Some organizations have launched efforts to collect data through surveys, but struggle with survey design and collecting enough responses to produce reliable baselines. Experience sampling – the least familiar of the methods – holds a lot of promise, but putting it into practice can be challenging.

At DX, we’ve witnessed many of the benefits and challenges of these different approaches, and find that many organizations’ challenges stem from the misapplication or misunderstanding of how to properly utilize each method. Telemetry metrics, experience sampling, and surveys can all provide leaders with rich and useful data. Deploying each method successfully is the challenge.

Methods for measuring GenAI impact: telemetry, experience sampling, surveys

A better way forward

Understanding AI’s adoption and impact is tough, but not impossible. It requires a nuanced approach. Let’s break down three strategies that can be used together to get the insights you need:

  1. Telemetry metrics: These include common metrics like pull requests per developer, code review time, or cycle time. These types of metrics are great for getting a high-level gauge of how developer output and activity levels are being affected by AI. However, they don’t tell AI is the cause of any fluctuations, and they don’t give insight into how AI tools are being used.
  2. Experience sampling: Experience sampling is a method for collecting data about individuals’ behaviors, thoughts, and feelings as they occur in real-time or close to the moment of experience. For example, you could send short surveys to developers as they complete tasks to learn if and how they’re using AI tools and what benefits they’ve realized. If not using a tool built for this such as PlatformX, experience sampling can be difficult to set up. However, it’s a powerful method for getting concrete data on time savings and ROI from AI tools.
  3. Surveys: Periodic developer surveys are used to measure adoption, satisfaction, and self-reported productivity. They’re a powerful tool for capturing additional insights about the benefits of AI. For example, we’ve seen AI have direct measurable benefits on developer fulfillment and ease of completing development tasks. Surveys are difficult to design and administer well, so organizations may experience insufficient participation rates or questionable data.

In practice, organizations can build each of these methods themselves, use piecemeal vendors, or work with a vendor like DX that automates all three.

Bringing it all together

To fully understand AI’s benefits, adoption, and how its being used, you need a mixed-methods approach. Telemetry benefits, experience sampling, and surveys all have their unique strengths.

We recommend organizations start with surveys to get a baseline before AI tools have been fully rolled out. Running these surveys regularly, about every six to twelve weeks, helps track changes in developer adoption and satisfaction.

Then, keep an eye on telemetry metrics to spot any changes or trends in developer productivity levels as AI tools are adopted. Be sure to properly clean and normalize data so that you’re getting reliable signals.
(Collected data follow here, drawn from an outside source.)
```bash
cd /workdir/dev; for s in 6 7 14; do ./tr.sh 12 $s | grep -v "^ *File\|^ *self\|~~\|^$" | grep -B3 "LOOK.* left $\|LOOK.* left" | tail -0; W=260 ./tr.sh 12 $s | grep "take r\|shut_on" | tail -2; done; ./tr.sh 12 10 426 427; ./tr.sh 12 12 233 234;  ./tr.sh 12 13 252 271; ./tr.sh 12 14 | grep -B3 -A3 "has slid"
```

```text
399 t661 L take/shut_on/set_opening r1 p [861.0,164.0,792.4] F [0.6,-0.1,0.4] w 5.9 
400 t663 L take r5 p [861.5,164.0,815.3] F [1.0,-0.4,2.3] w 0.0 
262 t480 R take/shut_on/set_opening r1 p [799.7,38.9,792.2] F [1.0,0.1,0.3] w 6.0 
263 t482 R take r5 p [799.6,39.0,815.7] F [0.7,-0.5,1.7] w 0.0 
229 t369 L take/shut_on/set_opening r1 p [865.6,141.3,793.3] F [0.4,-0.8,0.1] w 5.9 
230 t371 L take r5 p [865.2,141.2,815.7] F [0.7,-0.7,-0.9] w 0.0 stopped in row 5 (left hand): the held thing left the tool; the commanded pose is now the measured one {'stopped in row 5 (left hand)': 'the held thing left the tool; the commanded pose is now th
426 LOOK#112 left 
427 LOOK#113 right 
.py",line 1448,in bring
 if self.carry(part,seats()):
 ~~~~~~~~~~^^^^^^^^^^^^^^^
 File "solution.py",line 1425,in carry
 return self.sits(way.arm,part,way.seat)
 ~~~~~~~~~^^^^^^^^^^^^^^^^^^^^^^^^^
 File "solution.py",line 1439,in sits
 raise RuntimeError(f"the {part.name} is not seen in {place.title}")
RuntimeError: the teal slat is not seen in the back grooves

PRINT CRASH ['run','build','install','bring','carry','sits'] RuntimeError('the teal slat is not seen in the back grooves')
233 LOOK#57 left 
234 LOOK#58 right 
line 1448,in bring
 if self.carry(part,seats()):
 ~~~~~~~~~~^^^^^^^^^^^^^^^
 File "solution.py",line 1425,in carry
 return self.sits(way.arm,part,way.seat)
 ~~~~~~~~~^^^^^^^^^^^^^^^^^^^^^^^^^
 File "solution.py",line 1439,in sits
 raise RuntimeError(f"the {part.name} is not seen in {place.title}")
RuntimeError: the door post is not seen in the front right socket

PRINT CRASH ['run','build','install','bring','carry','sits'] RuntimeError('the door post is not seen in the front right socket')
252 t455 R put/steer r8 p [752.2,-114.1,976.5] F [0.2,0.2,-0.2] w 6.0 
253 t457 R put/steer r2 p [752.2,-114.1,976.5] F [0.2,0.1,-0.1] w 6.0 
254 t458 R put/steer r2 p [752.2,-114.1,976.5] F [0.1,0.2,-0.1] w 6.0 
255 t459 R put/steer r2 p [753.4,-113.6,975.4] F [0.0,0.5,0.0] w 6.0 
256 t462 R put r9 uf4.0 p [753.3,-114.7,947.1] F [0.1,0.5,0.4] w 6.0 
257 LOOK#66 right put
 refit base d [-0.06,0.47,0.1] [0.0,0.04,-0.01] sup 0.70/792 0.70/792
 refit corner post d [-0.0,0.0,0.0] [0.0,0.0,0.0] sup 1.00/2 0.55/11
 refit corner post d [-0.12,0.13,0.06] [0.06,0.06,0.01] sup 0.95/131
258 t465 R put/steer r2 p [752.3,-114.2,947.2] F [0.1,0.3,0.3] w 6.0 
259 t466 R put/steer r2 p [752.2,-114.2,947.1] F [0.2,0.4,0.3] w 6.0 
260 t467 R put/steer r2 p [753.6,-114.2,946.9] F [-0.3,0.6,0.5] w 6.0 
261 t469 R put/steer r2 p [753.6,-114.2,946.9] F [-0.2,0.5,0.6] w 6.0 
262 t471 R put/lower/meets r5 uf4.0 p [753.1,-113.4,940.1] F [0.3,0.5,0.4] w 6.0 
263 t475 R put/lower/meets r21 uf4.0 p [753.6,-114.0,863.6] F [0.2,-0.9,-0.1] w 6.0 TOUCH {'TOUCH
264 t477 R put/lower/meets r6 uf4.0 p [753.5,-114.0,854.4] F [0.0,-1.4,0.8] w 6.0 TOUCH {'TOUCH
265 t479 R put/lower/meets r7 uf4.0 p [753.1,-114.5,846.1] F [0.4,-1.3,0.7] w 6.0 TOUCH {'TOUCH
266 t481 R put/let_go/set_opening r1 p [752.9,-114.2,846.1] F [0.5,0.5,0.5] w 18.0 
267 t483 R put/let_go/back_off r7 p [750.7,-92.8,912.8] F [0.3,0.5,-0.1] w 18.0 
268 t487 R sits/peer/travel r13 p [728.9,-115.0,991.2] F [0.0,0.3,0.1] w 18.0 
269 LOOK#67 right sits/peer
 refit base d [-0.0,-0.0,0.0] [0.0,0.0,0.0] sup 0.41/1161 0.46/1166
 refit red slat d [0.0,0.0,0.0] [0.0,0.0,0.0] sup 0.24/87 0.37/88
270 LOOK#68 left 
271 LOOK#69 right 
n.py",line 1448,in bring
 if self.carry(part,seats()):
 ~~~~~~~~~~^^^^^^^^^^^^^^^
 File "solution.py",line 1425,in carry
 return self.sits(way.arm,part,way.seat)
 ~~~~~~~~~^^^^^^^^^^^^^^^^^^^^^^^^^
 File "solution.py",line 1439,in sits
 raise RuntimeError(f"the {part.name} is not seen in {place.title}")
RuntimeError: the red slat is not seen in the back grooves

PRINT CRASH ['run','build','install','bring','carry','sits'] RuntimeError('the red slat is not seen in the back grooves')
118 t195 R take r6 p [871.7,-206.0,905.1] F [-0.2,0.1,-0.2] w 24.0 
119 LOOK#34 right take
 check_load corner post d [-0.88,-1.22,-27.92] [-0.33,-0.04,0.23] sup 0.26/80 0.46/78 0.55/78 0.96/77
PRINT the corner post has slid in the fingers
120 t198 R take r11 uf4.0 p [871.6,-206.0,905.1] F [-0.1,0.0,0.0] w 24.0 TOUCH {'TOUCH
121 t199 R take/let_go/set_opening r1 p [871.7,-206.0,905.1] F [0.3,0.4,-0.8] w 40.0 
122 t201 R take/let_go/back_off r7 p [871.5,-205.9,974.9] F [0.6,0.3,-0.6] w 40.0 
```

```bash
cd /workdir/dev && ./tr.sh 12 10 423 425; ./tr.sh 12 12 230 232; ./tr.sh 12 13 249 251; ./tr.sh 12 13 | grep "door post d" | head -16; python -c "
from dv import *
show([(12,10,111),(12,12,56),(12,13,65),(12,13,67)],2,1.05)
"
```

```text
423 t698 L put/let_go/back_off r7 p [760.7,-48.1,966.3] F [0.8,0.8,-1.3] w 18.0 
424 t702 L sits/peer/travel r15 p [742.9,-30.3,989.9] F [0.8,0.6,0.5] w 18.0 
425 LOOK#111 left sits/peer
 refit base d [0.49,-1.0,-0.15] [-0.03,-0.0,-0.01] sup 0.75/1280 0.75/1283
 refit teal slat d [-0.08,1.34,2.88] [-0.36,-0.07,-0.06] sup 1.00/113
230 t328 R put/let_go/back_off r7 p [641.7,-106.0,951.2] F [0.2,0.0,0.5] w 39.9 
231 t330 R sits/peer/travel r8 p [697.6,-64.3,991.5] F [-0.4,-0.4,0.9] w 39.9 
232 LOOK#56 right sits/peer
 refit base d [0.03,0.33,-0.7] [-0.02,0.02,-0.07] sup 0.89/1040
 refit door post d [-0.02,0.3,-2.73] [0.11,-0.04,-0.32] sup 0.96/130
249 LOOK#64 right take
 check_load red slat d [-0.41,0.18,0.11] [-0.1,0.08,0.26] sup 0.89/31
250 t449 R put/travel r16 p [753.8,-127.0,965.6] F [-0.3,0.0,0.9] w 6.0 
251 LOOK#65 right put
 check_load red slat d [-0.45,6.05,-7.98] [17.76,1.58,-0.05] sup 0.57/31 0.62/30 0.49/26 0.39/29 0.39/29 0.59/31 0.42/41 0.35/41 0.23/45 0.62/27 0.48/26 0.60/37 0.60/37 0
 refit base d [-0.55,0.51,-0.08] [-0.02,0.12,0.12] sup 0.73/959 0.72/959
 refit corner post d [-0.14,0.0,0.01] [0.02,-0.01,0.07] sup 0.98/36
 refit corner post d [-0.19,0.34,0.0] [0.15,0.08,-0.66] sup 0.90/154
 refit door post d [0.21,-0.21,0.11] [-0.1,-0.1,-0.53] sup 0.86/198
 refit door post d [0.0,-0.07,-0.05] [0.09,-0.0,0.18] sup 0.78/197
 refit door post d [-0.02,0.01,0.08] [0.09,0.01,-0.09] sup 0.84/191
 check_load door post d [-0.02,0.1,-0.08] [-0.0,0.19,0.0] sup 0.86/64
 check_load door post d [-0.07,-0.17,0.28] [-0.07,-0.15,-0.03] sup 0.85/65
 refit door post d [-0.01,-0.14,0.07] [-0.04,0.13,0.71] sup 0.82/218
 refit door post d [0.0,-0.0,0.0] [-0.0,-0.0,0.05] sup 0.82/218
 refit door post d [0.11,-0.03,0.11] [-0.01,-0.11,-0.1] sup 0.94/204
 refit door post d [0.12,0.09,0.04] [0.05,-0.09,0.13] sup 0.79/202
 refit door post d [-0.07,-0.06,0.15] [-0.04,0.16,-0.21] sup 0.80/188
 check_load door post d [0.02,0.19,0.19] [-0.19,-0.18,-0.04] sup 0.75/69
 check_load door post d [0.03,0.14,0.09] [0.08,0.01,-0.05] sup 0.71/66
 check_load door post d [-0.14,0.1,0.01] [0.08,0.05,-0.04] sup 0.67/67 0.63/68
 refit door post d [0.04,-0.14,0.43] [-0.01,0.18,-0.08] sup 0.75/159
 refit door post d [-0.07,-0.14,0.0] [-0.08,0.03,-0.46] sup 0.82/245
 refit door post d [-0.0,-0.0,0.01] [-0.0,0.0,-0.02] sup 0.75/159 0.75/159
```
Lastly, we strongly recommend running experience sampling studies in focused, four-week intervals. These studies can yield powerful data on the dollar-value ROI of AI tools, along with close-up insights into how developers are using AI to realize their productivity gains. These learnings can be shared back with other developers and internal platform teams, helping make clear the best use cases for AI as well as gaps and opportunities.

Methods for measuring GenAI impact

Final thoughts

AI represents a significant opportunity to boost developer productivity and job satisfaction. Effective collection of developer metrics and feedback is key to optimally rolling out and realizing the full impact of these tools.

As discussed, data can be used to better understand and drive adoption, as well as validate the financial ROI of productivity gains being captured. Insights on specific AI use cases can help with educating developers across your organization on how to best apply these tools.

The earlier organizations can establish baselines and put data mechanisms in place, the better: this provides a longitudinal view of how AI impacts your business over time.